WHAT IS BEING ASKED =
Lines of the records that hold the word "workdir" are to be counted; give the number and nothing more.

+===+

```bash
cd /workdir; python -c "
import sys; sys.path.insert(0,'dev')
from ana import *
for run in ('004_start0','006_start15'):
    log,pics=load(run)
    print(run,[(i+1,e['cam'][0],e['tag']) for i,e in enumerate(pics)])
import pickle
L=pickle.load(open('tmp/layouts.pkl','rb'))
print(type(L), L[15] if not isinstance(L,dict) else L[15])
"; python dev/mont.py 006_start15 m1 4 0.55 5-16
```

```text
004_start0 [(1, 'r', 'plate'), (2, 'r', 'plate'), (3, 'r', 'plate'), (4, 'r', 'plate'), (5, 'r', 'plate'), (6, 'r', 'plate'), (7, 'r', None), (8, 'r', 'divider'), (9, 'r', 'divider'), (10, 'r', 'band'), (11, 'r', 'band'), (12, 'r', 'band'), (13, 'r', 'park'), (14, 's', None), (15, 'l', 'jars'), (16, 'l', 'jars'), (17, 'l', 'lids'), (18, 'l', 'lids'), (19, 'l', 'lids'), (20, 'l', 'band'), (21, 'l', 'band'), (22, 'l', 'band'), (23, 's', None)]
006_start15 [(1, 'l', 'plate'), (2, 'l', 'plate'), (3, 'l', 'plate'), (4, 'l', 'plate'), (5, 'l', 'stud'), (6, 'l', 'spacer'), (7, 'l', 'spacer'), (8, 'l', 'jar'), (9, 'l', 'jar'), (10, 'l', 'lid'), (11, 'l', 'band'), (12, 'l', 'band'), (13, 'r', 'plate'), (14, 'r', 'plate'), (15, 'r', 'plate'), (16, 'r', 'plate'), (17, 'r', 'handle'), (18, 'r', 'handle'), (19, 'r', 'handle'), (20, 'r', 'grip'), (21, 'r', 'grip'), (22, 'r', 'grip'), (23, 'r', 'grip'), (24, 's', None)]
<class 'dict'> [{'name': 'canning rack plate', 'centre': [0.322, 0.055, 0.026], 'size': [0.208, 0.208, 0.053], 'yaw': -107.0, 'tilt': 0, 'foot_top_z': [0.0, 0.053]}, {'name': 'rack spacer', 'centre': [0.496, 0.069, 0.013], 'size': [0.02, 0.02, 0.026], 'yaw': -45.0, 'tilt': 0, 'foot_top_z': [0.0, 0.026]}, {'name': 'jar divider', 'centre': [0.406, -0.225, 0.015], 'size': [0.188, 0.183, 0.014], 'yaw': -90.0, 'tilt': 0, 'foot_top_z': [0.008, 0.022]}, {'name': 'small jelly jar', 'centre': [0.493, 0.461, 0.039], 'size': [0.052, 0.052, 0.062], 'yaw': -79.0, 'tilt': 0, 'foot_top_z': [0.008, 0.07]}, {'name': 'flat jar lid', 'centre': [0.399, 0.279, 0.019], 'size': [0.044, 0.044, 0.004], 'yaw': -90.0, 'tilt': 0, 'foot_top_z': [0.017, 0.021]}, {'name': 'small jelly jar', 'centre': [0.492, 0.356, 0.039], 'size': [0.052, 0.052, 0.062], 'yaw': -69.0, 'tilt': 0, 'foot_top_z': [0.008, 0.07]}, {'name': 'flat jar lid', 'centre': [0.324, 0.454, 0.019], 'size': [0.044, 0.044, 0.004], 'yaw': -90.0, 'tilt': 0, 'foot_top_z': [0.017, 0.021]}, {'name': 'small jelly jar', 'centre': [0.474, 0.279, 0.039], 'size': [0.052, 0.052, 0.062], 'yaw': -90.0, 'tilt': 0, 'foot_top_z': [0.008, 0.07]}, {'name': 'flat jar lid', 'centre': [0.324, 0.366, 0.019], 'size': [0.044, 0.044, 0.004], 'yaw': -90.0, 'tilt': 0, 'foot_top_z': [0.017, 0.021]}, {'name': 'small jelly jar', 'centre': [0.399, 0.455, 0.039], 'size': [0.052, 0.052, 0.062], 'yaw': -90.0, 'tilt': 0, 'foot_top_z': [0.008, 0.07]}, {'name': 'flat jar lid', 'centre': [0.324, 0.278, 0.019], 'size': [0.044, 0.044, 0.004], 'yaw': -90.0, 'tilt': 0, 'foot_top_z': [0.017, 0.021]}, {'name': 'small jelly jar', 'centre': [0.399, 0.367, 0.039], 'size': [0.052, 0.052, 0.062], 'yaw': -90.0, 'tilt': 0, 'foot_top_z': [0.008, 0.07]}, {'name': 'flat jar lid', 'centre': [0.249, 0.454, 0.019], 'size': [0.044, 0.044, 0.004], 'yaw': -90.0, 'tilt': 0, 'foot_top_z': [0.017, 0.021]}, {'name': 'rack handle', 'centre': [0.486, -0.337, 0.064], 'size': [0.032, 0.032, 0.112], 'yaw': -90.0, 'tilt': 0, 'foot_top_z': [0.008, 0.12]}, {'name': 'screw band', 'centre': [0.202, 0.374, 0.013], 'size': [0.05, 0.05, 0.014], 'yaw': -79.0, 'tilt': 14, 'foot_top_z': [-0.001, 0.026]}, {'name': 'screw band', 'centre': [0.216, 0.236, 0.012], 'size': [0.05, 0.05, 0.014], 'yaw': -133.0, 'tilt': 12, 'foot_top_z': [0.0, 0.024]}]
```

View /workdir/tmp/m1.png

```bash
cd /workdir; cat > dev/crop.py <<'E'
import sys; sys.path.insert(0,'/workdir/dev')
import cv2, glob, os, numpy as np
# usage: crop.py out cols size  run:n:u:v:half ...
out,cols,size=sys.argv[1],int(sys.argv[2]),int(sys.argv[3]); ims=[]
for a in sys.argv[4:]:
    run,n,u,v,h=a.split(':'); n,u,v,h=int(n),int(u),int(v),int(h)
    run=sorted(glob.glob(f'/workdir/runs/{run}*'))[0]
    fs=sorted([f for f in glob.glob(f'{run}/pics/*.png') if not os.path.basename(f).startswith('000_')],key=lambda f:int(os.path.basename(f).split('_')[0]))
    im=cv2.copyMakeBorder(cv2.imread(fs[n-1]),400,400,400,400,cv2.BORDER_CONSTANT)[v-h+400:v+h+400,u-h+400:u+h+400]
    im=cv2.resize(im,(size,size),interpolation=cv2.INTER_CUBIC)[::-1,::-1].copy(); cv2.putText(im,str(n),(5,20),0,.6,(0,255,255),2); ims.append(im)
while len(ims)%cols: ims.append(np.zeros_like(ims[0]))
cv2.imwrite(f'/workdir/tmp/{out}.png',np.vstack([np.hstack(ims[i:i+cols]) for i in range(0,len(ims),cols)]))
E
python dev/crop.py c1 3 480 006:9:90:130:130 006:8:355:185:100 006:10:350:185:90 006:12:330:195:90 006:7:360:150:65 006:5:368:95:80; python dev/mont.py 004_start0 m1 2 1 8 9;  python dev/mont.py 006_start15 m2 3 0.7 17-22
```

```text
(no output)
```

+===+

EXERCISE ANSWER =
6